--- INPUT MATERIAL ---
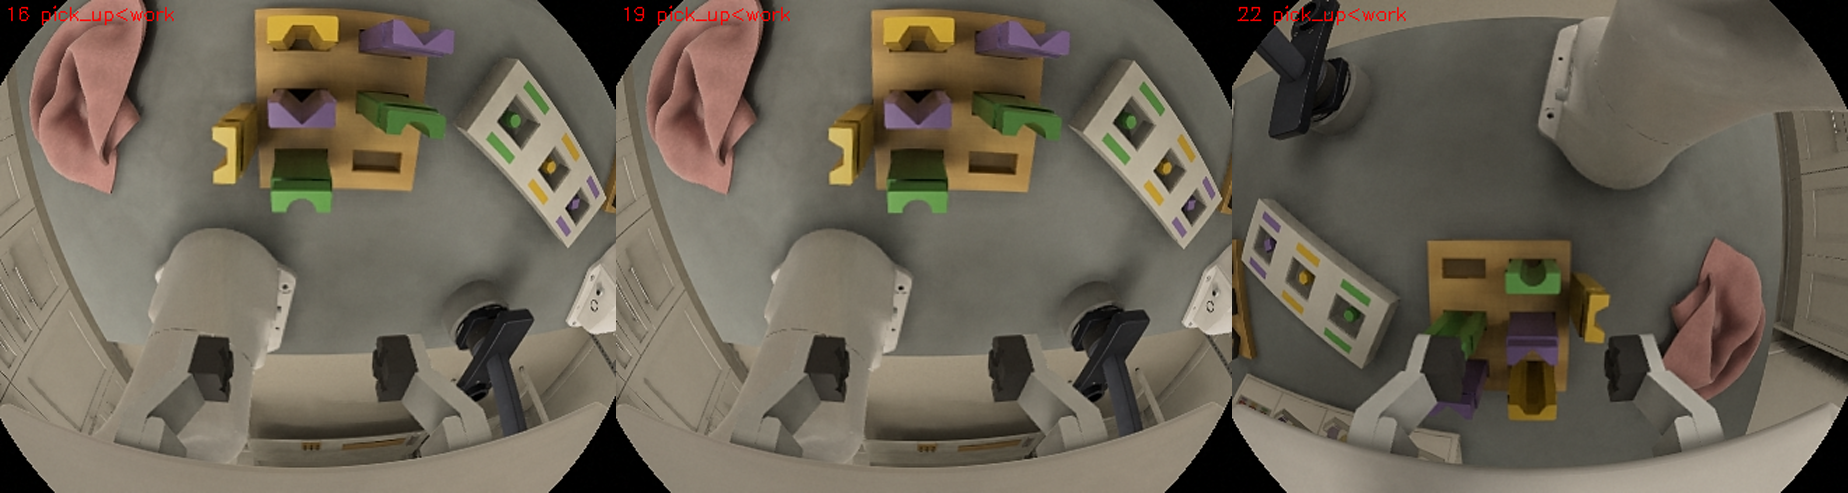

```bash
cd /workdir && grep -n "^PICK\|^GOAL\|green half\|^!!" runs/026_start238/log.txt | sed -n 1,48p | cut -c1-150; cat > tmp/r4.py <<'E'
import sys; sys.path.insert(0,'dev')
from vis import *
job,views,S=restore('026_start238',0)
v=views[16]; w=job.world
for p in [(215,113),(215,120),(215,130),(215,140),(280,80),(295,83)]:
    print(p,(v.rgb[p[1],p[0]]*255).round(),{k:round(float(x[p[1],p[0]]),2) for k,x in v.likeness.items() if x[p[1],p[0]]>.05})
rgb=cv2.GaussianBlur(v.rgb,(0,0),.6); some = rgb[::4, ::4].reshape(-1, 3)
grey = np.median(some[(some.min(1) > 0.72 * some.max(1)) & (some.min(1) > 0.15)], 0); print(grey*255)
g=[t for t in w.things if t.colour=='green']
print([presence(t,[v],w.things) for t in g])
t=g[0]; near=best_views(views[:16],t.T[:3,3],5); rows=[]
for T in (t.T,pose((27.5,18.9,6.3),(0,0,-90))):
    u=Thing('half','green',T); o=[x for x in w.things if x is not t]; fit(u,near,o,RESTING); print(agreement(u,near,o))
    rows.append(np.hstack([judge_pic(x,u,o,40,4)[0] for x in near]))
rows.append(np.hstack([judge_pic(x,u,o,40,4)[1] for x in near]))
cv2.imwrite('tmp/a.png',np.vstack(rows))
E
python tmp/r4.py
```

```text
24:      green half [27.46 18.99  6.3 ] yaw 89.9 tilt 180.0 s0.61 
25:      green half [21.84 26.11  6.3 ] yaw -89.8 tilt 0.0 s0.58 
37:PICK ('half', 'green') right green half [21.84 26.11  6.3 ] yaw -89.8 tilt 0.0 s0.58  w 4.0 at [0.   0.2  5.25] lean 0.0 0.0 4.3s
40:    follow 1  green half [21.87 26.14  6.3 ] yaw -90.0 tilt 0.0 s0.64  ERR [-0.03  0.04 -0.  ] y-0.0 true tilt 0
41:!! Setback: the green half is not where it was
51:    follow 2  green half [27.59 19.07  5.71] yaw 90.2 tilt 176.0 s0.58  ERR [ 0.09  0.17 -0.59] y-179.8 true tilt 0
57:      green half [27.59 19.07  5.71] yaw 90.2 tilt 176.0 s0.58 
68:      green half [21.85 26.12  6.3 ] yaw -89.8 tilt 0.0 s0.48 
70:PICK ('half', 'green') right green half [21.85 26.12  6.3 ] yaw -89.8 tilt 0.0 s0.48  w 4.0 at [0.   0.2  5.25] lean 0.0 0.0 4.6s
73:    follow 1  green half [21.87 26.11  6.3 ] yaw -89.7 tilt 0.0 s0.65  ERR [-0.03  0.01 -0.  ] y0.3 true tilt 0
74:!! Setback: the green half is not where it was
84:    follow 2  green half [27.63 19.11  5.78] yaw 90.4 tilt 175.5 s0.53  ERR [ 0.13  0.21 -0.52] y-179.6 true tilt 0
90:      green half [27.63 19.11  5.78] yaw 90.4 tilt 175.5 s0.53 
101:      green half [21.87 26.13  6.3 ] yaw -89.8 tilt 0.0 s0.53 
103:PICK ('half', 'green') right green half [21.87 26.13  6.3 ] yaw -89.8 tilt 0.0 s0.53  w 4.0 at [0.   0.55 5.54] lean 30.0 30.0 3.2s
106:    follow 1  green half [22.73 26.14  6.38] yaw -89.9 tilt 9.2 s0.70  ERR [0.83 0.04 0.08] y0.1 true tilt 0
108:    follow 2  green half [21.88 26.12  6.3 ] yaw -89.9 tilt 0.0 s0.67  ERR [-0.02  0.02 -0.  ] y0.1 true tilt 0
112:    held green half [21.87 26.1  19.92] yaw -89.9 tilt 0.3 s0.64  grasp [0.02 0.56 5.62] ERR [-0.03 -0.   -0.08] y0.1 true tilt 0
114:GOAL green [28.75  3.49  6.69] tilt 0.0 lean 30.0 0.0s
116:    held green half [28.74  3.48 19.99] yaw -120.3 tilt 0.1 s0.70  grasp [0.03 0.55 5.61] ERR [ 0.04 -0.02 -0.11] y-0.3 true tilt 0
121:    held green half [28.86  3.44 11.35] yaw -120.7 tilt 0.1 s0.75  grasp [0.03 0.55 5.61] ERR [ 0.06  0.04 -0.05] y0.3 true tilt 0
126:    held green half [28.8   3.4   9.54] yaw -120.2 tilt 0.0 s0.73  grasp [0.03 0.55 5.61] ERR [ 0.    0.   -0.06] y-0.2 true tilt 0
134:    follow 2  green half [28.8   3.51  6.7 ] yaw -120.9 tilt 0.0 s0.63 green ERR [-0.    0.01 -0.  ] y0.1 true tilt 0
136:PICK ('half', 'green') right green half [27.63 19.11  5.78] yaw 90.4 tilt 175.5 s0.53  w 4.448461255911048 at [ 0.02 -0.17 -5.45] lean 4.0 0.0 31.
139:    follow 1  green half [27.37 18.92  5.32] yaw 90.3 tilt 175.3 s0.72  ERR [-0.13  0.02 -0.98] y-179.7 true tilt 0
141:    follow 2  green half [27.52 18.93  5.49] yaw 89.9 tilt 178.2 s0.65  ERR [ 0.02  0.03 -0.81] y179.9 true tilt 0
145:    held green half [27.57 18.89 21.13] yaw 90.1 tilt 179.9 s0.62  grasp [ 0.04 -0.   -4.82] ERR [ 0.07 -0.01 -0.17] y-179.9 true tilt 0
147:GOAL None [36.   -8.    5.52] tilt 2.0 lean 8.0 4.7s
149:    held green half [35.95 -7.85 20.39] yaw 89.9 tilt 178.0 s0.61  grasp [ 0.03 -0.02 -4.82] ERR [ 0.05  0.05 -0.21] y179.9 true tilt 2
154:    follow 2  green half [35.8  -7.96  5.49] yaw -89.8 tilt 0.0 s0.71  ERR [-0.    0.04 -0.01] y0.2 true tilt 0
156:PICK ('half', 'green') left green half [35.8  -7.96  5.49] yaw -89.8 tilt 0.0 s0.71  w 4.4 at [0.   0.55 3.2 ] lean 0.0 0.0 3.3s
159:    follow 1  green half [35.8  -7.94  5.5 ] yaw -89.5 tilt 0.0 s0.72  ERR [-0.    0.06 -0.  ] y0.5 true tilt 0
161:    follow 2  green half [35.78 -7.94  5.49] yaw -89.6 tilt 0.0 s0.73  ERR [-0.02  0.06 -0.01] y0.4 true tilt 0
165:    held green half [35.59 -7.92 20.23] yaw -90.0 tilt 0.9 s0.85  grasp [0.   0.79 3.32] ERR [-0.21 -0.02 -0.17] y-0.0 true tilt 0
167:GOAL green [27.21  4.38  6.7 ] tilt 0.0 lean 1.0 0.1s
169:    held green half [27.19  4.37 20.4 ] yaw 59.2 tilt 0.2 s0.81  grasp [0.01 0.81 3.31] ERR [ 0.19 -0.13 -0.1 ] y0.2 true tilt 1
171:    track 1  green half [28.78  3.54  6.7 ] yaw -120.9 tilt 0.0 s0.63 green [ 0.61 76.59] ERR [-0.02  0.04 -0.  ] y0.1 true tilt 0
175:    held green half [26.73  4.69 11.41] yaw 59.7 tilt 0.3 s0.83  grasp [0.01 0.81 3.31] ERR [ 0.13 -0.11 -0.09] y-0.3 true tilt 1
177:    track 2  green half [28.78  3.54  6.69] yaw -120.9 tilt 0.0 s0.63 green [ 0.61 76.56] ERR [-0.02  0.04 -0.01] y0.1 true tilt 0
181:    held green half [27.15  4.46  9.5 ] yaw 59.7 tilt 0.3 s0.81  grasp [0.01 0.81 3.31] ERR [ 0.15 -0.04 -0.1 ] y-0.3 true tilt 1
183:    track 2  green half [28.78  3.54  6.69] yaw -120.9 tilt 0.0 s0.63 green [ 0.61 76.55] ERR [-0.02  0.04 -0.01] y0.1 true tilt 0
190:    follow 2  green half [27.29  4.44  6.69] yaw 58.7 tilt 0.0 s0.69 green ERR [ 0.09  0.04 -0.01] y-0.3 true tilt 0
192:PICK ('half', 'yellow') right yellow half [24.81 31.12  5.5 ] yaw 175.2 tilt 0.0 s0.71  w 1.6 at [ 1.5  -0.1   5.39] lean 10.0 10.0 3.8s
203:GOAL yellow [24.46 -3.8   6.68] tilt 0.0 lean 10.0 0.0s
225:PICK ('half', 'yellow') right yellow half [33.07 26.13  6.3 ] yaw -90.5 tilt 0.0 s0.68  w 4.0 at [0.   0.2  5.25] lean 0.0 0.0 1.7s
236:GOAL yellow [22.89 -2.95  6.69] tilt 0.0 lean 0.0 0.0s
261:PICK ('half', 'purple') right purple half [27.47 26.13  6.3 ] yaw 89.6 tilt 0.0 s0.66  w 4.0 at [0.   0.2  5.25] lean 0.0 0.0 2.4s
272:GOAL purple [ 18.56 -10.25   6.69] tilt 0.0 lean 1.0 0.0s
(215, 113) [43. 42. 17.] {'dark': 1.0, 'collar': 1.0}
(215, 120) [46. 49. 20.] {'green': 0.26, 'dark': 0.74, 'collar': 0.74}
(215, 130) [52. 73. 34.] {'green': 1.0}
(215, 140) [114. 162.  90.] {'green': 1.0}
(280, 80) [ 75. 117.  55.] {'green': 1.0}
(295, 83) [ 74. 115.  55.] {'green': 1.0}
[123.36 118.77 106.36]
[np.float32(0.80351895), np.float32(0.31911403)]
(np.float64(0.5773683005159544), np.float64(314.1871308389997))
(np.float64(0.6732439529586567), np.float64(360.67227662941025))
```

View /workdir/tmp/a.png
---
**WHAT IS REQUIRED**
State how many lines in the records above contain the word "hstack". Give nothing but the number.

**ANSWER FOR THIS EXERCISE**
2